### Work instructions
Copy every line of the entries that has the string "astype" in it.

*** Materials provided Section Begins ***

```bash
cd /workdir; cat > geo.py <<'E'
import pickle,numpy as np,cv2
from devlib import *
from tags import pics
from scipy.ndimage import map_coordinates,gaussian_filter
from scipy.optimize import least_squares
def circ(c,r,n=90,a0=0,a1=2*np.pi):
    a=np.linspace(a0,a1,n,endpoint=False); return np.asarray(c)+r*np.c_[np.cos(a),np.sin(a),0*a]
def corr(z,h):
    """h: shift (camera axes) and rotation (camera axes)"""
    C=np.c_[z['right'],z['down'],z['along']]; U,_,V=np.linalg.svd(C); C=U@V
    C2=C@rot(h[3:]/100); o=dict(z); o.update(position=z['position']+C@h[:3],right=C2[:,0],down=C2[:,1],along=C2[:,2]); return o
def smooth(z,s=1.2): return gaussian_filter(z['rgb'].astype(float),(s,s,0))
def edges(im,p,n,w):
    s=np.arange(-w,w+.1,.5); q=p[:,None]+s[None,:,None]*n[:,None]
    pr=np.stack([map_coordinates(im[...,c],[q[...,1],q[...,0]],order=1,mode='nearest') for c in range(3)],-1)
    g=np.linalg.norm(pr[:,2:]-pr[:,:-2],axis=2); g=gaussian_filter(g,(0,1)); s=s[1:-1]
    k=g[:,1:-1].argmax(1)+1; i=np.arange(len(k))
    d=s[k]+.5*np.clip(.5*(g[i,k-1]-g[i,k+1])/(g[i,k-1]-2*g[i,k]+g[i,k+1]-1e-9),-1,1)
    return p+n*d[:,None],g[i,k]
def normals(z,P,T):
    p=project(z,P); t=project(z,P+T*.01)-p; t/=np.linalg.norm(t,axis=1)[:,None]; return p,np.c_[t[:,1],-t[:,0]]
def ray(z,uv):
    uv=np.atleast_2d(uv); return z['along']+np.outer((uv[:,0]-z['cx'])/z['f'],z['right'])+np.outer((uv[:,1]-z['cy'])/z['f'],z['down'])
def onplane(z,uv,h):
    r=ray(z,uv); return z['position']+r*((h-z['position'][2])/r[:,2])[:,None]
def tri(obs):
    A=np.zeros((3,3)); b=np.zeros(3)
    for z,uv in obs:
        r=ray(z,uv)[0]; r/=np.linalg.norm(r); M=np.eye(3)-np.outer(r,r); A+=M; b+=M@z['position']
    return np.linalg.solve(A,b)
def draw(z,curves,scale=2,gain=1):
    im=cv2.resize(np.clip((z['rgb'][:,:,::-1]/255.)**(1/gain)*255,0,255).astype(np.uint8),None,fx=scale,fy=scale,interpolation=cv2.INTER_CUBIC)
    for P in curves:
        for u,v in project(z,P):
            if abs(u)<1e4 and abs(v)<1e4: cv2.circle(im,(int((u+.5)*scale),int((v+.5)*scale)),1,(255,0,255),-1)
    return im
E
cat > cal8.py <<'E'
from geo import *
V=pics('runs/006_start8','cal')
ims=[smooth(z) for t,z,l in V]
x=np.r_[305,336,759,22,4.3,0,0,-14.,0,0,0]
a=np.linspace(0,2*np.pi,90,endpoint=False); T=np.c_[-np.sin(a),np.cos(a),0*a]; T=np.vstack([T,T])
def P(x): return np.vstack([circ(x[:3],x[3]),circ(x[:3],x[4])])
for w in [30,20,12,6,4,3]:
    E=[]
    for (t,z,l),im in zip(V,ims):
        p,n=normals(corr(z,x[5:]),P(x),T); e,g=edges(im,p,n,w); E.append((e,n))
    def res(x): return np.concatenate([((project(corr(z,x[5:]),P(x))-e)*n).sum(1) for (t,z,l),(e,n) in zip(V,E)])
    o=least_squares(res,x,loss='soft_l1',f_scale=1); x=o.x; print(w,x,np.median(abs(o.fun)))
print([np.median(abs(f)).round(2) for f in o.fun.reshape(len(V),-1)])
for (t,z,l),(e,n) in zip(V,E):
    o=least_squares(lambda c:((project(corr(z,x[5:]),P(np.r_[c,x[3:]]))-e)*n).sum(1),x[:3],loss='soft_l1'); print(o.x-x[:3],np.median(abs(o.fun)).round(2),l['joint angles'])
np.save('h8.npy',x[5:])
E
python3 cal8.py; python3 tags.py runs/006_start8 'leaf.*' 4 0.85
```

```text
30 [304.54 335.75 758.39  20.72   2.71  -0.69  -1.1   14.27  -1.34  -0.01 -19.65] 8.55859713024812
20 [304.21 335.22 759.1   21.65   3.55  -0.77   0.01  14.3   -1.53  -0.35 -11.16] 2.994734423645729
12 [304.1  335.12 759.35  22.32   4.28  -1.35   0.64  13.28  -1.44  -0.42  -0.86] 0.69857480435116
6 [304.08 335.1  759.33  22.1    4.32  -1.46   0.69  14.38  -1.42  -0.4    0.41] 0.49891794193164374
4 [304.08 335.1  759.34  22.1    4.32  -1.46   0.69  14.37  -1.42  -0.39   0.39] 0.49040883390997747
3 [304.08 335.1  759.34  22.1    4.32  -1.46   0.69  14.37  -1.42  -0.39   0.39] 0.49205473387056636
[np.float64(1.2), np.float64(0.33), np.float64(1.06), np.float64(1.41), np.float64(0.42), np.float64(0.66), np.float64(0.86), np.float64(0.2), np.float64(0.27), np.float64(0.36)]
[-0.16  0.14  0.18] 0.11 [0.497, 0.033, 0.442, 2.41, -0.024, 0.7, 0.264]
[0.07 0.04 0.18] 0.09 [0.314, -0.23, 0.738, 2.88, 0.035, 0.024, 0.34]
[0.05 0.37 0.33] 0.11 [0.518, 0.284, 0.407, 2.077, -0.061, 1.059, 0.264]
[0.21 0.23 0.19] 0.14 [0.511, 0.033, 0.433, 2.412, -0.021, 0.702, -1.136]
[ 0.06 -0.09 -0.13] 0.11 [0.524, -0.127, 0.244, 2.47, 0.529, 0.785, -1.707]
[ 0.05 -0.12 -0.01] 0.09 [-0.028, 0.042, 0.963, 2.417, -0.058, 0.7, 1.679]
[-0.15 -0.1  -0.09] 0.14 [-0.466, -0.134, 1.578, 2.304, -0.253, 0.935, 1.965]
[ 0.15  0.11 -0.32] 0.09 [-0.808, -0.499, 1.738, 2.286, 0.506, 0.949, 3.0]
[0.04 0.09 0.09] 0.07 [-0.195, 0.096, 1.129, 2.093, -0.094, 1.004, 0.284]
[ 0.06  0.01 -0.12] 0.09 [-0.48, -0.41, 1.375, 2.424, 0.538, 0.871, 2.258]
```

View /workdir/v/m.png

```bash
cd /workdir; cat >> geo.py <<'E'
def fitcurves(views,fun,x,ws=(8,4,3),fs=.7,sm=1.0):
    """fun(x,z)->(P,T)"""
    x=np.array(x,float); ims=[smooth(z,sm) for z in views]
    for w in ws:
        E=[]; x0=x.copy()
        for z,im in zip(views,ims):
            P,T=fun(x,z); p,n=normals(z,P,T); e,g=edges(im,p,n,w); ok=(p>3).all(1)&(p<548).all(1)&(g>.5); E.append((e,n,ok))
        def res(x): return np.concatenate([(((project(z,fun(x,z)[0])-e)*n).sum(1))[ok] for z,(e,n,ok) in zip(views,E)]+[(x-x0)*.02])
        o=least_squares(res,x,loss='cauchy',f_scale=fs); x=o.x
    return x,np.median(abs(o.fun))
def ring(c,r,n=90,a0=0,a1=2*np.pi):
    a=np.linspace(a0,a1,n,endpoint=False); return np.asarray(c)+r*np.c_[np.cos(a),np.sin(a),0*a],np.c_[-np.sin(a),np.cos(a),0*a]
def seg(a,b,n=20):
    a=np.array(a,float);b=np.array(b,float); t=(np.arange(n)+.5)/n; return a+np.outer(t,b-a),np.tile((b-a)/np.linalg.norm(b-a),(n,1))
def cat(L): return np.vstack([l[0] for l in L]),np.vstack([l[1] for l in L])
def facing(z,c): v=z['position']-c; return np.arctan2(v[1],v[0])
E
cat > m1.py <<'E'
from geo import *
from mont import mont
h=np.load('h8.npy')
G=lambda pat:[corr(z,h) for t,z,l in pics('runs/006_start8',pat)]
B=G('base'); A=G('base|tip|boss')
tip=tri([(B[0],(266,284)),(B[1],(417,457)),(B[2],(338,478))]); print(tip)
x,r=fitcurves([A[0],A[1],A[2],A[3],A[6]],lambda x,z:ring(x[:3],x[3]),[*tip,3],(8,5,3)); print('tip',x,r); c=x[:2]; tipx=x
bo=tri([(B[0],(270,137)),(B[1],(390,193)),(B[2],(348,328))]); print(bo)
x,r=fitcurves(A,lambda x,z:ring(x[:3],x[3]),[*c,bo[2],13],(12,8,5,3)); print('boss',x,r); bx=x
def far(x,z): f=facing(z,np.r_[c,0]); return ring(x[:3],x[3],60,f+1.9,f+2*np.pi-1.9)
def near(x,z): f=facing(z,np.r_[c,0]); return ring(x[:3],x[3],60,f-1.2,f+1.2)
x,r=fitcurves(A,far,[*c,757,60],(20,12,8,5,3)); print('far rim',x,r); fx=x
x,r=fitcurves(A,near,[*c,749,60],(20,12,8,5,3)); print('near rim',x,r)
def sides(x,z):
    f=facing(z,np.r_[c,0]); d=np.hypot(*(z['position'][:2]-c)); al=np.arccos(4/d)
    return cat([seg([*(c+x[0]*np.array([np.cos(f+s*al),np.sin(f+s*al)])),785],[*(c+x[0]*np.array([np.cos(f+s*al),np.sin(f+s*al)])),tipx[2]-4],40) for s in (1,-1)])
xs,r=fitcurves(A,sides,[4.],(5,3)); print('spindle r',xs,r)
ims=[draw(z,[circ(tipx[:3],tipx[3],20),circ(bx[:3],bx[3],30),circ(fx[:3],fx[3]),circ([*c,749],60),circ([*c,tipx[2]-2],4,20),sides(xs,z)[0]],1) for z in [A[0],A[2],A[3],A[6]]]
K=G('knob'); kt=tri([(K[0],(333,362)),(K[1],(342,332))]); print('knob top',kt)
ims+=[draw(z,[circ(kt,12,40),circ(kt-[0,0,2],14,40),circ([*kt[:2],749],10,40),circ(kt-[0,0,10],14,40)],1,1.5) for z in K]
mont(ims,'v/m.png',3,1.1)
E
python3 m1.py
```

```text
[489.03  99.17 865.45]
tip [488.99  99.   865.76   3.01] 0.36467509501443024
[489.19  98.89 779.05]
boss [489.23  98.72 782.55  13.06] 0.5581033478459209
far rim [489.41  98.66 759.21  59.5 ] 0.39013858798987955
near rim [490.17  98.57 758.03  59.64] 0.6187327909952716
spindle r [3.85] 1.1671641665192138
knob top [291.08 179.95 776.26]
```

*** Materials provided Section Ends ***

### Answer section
def smooth(z,s=1.2): return gaussian_filter(z['rgb'].astype(float),(s,s,0))
    im=cv2.resize(np.clip((z['rgb'][:,:,::-1]/255.)**(1/gain)*255,0,255).astype(np.uint8),None,fx=scale,fy=scale,interpolation=cv2.INTER_CUBIC)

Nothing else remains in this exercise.